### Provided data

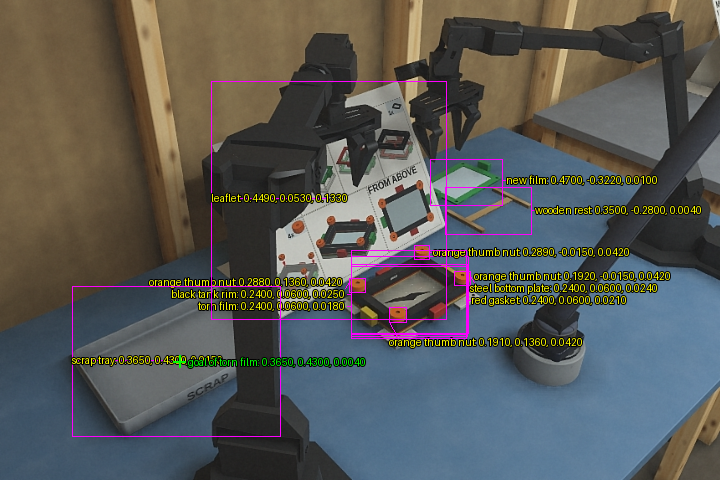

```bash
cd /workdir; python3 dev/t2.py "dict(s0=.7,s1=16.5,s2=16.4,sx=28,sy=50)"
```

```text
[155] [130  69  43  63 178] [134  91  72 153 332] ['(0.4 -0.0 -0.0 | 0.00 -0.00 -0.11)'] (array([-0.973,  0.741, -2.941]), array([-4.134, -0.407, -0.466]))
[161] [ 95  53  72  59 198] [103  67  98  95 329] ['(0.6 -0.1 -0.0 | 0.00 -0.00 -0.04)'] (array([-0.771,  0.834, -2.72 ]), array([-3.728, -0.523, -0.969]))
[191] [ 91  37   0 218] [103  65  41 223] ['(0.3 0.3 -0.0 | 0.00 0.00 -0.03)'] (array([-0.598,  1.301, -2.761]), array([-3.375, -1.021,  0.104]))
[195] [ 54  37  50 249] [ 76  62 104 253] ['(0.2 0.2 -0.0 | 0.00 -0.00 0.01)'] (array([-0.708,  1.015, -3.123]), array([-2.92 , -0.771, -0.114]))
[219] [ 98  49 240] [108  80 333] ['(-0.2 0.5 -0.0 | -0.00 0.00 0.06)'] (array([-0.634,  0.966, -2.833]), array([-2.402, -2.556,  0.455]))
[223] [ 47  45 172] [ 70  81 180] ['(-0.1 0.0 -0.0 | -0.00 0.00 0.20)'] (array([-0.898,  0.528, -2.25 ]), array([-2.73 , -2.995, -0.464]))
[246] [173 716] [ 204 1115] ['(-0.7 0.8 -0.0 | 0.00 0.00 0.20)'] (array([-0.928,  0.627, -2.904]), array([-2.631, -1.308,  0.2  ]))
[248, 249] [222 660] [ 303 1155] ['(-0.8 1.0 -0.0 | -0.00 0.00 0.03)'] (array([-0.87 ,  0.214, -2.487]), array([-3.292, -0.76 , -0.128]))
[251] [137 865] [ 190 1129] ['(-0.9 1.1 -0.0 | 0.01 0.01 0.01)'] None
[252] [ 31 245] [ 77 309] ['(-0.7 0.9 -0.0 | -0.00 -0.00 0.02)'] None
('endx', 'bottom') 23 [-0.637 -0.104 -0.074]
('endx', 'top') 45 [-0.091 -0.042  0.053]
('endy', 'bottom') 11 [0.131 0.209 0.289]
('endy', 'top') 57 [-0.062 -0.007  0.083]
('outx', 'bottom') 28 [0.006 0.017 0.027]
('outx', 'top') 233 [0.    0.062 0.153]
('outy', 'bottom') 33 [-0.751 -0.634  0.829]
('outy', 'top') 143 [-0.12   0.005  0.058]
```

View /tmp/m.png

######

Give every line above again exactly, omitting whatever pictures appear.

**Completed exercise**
```bash
cd /workdir; python3 dev/t2.py "dict(s0=.7,s1=16.5,s2=16.4,sx=28,sy=50)"
```

```text
[155] [130  69  43  63 178] [134  91  72 153 332] ['(0.4 -0.0 -0.0 | 0.00 -0.00 -0.11)'] (array([-0.973,  0.741, -2.941]), array([-4.134, -0.407, -0.466]))
[161] [ 95  53  72  59 198] [103  67  98  95 329] ['(0.6 -0.1 -0.0 | 0.00 -0.00 -0.04)'] (array([-0.771,  0.834, -2.72 ]), array([-3.728, -0.523, -0.969]))
[191] [ 91  37   0 218] [103  65  41 223] ['(0.3 0.3 -0.0 | 0.00 0.00 -0.03)'] (array([-0.598,  1.301, -2.761]), array([-3.375, -1.021,  0.104]))
[195] [ 54  37  50 249] [ 76  62 104 253] ['(0.2 0.2 -0.0 | 0.00 -0.00 0.01)'] (array([-0.708,  1.015, -3.123]), array([-2.92 , -0.771, -0.114]))
[219] [ 98  49 240] [108  80 333] ['(-0.2 0.5 -0.0 | -0.00 0.00 0.06)'] (array([-0.634,  0.966, -2.833]), array([-2.402, -2.556,  0.455]))
[223] [ 47  45 172] [ 70  81 180] ['(-0.1 0.0 -0.0 | -0.00 0.00 0.20)'] (array([-0.898,  0.528, -2.25 ]), array([-2.73 , -2.995, -0.464]))
[246] [173 716] [ 204 1115] ['(-0.7 0.8 -0.0 | 0.00 0.00 0.20)'] (array([-0.928,  0.627, -2.904]), array([-2.631, -1.308,  0.2  ]))
[248, 249] [222 660] [ 303 1155] ['(-0.8 1.0 -0.0 | -0.00 0.00 0.03)'] (array([-0.87 ,  0.214, -2.487]), array([-3.292, -0.76 , -0.128]))
[251] [137 865] [ 190 1129] ['(-0.9 1.1 -0.0 | 0.01 0.01 0.01)'] None
[252] [ 31 245] [ 77 309] ['(-0.7 0.9 -0.0 | -0.00 -0.00 0.02)'] None
('endx', 'bottom') 23 [-0.637 -0.104 -0.074]
('endx', 'top') 45 [-0.091 -0.042  0.053]
('endy', 'bottom') 11 [0.131 0.209 0.289]
('endy', 'top') 57 [-0.062 -0.007  0.083]
('outx', 'bottom') 28 [0.006 0.017 0.027]
('outx', 'top') 233 [0.    0.062 0.153]
('outy', 'bottom') 33 [-0.751 -0.634  0.829]
('outy', 'top') 143 [-0.12   0.005  0.058]
```

View /tmp/m.png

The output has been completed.